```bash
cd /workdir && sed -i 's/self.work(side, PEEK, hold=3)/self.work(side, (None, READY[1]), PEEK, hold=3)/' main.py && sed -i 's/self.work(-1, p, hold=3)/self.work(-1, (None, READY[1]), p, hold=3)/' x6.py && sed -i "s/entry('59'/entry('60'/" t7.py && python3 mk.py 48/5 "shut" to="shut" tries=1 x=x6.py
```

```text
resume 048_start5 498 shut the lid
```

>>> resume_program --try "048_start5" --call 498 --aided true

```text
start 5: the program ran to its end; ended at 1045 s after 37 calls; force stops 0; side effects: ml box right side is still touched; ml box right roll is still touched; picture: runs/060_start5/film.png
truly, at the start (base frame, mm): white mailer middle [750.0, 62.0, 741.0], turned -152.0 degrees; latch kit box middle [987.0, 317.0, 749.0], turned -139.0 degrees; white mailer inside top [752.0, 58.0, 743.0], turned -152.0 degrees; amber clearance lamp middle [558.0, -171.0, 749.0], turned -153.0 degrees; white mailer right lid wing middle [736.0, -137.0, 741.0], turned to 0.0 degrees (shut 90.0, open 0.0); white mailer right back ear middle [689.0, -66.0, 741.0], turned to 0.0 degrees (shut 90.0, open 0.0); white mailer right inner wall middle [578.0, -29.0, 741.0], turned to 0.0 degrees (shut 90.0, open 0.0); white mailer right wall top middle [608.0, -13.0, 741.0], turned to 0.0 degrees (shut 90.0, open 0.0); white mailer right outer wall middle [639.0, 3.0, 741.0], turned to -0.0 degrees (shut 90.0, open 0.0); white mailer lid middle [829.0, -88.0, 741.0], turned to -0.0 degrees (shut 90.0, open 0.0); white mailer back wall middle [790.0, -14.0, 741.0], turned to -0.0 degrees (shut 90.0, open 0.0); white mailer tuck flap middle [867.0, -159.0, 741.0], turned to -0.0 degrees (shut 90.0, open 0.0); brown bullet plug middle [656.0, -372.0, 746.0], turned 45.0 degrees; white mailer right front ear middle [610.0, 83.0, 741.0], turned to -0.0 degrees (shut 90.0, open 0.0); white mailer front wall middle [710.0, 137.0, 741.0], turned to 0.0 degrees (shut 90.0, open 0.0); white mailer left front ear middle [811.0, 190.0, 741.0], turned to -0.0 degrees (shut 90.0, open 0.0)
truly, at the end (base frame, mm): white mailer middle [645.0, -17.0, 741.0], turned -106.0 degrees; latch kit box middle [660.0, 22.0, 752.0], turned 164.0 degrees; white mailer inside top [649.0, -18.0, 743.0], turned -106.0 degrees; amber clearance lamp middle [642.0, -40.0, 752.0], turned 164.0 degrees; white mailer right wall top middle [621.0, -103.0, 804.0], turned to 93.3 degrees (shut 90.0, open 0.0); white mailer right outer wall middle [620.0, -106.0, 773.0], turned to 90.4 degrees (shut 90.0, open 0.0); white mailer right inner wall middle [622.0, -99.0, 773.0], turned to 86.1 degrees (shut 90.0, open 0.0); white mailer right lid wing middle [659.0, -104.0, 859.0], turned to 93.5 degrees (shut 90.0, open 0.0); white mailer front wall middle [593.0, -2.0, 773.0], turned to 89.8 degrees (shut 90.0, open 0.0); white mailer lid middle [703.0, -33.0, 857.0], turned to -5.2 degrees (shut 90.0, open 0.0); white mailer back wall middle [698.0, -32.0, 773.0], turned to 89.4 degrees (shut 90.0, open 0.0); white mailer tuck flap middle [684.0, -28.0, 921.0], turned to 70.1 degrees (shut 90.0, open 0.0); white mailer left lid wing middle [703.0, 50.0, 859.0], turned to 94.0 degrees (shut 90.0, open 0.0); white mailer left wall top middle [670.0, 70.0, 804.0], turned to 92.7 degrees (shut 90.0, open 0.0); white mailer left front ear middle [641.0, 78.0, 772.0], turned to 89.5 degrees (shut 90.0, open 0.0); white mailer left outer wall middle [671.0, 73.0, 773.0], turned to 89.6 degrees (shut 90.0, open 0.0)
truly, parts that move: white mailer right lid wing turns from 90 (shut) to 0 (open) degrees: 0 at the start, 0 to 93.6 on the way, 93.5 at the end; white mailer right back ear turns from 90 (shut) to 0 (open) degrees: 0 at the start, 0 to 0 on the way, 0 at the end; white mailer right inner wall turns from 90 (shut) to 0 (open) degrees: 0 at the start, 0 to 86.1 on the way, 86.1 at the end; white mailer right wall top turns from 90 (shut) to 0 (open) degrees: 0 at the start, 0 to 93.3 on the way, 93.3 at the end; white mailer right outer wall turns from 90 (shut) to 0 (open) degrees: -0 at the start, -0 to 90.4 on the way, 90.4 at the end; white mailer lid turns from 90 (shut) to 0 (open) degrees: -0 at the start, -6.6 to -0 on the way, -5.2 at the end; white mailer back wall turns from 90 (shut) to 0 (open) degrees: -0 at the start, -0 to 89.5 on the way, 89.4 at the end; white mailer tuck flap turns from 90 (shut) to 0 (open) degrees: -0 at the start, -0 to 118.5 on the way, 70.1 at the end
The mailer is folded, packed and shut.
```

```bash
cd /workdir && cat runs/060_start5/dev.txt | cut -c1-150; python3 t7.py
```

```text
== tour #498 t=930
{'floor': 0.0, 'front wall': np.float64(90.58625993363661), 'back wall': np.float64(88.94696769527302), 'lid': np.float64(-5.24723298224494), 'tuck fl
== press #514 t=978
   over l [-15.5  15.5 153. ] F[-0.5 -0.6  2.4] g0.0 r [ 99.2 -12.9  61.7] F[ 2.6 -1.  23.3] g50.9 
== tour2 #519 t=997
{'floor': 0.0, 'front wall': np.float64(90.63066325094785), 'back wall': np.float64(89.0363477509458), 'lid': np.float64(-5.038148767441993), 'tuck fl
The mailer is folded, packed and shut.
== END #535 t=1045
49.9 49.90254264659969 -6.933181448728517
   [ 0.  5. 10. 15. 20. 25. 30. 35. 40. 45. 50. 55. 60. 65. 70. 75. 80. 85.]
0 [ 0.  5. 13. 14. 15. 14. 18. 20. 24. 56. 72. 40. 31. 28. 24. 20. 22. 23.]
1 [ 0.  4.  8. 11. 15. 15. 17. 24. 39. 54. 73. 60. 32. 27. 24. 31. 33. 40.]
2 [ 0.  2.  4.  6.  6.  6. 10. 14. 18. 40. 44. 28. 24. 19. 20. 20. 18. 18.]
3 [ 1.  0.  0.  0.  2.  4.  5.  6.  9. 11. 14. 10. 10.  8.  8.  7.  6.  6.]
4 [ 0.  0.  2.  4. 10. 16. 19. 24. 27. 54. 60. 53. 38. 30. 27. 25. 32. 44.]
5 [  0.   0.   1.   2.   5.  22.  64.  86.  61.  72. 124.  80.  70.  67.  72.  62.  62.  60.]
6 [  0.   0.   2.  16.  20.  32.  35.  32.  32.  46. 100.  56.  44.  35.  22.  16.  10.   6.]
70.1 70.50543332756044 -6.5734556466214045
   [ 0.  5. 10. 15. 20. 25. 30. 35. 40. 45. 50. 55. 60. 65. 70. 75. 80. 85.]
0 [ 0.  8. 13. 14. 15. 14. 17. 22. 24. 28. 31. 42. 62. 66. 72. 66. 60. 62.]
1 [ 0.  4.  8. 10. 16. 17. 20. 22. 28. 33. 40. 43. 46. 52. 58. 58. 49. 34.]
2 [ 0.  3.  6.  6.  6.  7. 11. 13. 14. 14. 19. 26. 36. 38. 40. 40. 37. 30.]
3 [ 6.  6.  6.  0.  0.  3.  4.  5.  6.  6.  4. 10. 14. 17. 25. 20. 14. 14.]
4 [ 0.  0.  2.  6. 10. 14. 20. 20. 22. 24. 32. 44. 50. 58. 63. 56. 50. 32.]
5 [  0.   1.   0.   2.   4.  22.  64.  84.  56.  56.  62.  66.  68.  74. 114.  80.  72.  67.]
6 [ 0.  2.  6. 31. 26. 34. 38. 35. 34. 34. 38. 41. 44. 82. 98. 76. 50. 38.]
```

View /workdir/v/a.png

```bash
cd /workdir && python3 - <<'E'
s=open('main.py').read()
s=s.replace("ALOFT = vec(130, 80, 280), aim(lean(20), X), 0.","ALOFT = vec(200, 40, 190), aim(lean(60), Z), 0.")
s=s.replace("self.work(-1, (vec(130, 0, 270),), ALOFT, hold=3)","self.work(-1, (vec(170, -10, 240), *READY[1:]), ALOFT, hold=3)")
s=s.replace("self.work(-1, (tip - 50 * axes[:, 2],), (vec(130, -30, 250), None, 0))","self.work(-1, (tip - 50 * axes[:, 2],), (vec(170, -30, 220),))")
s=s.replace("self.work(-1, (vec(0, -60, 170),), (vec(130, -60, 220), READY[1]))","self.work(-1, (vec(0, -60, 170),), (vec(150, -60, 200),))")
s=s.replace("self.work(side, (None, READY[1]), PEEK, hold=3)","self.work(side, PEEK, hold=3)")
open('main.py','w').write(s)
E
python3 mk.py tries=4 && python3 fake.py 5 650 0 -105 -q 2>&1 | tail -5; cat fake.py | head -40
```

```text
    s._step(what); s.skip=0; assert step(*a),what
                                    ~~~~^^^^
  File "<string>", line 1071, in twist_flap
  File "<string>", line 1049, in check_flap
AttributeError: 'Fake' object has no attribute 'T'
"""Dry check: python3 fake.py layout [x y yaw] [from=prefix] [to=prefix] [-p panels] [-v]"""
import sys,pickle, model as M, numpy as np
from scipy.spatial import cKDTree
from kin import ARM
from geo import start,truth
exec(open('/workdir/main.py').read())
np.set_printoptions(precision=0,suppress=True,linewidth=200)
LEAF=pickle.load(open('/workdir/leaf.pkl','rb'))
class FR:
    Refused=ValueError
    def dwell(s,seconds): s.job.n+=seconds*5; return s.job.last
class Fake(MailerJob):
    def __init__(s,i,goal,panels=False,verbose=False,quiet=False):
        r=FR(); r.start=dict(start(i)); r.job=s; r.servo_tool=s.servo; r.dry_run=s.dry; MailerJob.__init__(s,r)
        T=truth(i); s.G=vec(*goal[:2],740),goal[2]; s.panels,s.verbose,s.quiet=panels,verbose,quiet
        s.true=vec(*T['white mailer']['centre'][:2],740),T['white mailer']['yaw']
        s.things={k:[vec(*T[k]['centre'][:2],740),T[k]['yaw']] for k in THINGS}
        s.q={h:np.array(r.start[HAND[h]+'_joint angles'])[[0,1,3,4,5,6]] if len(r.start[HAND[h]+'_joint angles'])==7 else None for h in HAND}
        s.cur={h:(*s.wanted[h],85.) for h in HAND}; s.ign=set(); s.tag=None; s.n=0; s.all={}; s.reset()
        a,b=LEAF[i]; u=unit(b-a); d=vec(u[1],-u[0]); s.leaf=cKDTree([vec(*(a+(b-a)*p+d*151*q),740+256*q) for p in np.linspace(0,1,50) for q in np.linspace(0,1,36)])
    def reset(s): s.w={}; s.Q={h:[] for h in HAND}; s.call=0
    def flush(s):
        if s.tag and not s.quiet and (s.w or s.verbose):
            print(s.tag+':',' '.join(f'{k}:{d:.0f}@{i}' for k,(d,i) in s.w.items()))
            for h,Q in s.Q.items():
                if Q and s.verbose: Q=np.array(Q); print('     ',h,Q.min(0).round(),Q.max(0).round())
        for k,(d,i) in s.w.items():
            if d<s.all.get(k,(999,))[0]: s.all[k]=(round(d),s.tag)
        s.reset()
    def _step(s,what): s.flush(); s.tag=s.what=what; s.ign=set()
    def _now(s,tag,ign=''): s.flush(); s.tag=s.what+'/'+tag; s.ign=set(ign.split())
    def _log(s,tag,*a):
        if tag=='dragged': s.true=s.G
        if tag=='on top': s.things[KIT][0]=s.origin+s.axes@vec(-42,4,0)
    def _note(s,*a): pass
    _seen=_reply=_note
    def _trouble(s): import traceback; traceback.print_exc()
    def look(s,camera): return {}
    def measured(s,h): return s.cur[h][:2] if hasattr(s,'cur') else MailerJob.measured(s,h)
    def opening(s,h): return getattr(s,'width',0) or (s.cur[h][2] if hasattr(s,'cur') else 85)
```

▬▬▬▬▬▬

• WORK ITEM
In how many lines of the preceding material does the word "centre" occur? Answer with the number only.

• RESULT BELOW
2